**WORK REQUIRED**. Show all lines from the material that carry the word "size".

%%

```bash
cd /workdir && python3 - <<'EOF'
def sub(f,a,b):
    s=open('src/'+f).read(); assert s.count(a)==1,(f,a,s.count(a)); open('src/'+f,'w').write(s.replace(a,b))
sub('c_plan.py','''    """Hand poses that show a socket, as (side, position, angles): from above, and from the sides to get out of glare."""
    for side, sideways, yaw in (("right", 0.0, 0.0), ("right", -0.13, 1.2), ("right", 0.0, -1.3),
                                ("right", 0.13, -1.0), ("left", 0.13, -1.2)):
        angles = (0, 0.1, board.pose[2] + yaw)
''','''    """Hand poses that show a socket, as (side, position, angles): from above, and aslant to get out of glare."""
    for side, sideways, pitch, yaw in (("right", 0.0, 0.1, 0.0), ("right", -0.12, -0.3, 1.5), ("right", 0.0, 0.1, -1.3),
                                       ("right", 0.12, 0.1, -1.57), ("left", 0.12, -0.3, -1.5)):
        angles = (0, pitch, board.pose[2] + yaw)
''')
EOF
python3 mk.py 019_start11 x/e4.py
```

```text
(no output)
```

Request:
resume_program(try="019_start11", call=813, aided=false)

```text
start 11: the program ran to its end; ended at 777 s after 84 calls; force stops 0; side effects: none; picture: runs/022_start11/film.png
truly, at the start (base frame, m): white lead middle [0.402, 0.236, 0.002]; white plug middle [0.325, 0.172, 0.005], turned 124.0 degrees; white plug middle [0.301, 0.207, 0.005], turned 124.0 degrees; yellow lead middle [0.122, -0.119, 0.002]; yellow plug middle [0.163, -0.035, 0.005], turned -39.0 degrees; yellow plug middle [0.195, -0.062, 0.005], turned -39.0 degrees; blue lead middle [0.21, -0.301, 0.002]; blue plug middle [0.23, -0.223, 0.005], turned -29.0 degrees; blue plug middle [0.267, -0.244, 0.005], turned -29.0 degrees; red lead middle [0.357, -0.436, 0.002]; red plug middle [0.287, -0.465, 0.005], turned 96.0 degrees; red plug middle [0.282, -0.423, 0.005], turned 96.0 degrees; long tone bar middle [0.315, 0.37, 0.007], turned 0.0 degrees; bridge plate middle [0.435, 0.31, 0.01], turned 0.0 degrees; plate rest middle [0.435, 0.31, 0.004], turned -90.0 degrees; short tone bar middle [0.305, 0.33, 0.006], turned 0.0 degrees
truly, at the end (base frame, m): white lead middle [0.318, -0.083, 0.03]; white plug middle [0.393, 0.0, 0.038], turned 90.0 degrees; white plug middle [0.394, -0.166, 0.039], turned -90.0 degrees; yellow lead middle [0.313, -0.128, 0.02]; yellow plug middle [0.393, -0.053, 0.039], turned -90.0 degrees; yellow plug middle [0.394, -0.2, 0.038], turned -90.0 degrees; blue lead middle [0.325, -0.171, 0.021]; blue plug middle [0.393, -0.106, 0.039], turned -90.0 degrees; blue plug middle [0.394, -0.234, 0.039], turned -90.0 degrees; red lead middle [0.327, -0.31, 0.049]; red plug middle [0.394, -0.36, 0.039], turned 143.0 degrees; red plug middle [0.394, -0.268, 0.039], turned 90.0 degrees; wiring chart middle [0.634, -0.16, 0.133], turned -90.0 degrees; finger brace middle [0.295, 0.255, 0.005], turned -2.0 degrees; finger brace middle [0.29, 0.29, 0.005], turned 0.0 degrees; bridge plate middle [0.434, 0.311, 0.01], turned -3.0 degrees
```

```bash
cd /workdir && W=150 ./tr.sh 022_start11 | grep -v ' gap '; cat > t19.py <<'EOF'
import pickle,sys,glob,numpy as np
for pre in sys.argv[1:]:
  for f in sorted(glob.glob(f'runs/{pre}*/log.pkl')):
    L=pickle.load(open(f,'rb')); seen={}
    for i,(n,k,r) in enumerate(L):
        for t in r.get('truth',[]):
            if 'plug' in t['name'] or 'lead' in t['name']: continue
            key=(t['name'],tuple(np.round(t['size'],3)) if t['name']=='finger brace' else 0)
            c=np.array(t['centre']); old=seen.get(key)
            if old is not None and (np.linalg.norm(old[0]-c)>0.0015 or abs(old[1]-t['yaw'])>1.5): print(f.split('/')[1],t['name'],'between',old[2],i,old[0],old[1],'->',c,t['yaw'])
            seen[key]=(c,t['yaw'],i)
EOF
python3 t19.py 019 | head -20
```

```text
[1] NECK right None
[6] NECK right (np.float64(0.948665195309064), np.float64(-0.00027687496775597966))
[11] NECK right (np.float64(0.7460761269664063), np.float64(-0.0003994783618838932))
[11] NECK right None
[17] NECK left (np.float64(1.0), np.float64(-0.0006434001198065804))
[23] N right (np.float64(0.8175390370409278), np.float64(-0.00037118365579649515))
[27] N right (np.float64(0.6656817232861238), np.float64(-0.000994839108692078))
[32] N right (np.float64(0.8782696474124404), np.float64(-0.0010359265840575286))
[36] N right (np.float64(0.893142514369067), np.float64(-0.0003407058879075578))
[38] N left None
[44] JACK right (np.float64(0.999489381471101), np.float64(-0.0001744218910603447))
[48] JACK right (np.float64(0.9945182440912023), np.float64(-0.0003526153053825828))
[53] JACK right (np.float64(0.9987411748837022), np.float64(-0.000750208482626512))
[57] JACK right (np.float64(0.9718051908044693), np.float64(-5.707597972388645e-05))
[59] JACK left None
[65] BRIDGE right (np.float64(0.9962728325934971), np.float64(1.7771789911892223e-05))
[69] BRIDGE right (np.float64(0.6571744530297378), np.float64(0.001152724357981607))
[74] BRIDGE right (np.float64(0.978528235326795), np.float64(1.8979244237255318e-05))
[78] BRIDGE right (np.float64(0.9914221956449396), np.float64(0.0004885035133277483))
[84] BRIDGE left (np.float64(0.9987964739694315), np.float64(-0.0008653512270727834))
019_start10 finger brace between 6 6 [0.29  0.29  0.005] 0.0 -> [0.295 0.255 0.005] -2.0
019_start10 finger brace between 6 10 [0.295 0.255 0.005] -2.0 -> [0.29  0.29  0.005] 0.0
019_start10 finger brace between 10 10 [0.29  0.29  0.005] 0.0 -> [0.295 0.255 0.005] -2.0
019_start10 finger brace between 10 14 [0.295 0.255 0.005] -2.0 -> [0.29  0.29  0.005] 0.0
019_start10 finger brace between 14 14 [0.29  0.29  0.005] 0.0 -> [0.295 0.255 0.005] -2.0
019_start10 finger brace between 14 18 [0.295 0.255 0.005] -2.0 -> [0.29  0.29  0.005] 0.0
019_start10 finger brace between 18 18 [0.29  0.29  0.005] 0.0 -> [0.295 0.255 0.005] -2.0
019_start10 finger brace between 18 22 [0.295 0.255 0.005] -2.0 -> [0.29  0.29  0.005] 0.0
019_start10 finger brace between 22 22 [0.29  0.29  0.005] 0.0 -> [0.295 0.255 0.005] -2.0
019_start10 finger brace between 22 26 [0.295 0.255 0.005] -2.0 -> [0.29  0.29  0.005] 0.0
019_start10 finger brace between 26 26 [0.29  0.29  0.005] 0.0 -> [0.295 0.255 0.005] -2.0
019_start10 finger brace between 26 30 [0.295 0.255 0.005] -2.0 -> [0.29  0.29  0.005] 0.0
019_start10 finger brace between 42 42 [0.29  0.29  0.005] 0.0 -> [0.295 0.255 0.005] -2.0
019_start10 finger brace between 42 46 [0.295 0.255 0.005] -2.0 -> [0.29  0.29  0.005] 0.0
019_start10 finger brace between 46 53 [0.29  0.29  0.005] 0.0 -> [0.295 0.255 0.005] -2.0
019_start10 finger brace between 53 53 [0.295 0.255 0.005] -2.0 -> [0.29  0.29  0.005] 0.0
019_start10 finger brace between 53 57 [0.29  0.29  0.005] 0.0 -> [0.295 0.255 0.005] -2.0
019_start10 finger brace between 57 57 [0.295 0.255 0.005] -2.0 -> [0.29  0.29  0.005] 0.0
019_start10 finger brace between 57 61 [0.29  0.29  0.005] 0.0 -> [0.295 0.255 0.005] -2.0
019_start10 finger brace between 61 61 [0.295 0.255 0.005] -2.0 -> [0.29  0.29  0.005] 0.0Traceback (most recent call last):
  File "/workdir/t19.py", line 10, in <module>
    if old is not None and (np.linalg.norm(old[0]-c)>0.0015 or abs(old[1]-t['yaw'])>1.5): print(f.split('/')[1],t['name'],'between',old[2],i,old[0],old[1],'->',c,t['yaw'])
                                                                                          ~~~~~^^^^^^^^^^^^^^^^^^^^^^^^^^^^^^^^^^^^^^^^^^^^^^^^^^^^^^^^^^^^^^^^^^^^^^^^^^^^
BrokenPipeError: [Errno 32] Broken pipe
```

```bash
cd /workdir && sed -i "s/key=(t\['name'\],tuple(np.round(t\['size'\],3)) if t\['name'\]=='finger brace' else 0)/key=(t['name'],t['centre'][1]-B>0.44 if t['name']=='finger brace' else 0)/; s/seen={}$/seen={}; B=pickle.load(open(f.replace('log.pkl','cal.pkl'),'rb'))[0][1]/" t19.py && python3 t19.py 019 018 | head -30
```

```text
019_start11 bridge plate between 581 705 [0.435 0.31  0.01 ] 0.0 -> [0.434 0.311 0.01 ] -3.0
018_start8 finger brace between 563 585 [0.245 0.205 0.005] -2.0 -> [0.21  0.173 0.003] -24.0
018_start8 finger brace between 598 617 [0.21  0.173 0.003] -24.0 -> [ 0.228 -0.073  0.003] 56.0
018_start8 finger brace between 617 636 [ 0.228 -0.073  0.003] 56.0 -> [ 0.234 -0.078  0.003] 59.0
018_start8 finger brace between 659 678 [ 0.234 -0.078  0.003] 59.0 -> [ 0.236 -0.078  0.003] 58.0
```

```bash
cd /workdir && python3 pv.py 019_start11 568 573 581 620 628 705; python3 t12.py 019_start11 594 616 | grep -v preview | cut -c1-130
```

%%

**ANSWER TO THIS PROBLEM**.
            key=(t['name'],tuple(np.round(t['size'],3)) if t['name']=='finger brace' else 0)
cd /workdir && sed -i "s/key=(t\['name'\],tuple(np.round(t\['size'\],3)) if t\['name'\]=='finger brace' else 0)/key=(t['name'],t['centre'][1]-B>0.44 if t['name']=='finger brace' else 0)/; s/seen={}$/seen={}; B=pickle.load(open(f.replace('log.pkl','cal.pkl'),'rb'))[0][1]/" t19.py && python3 t19.py 019 018 | head -30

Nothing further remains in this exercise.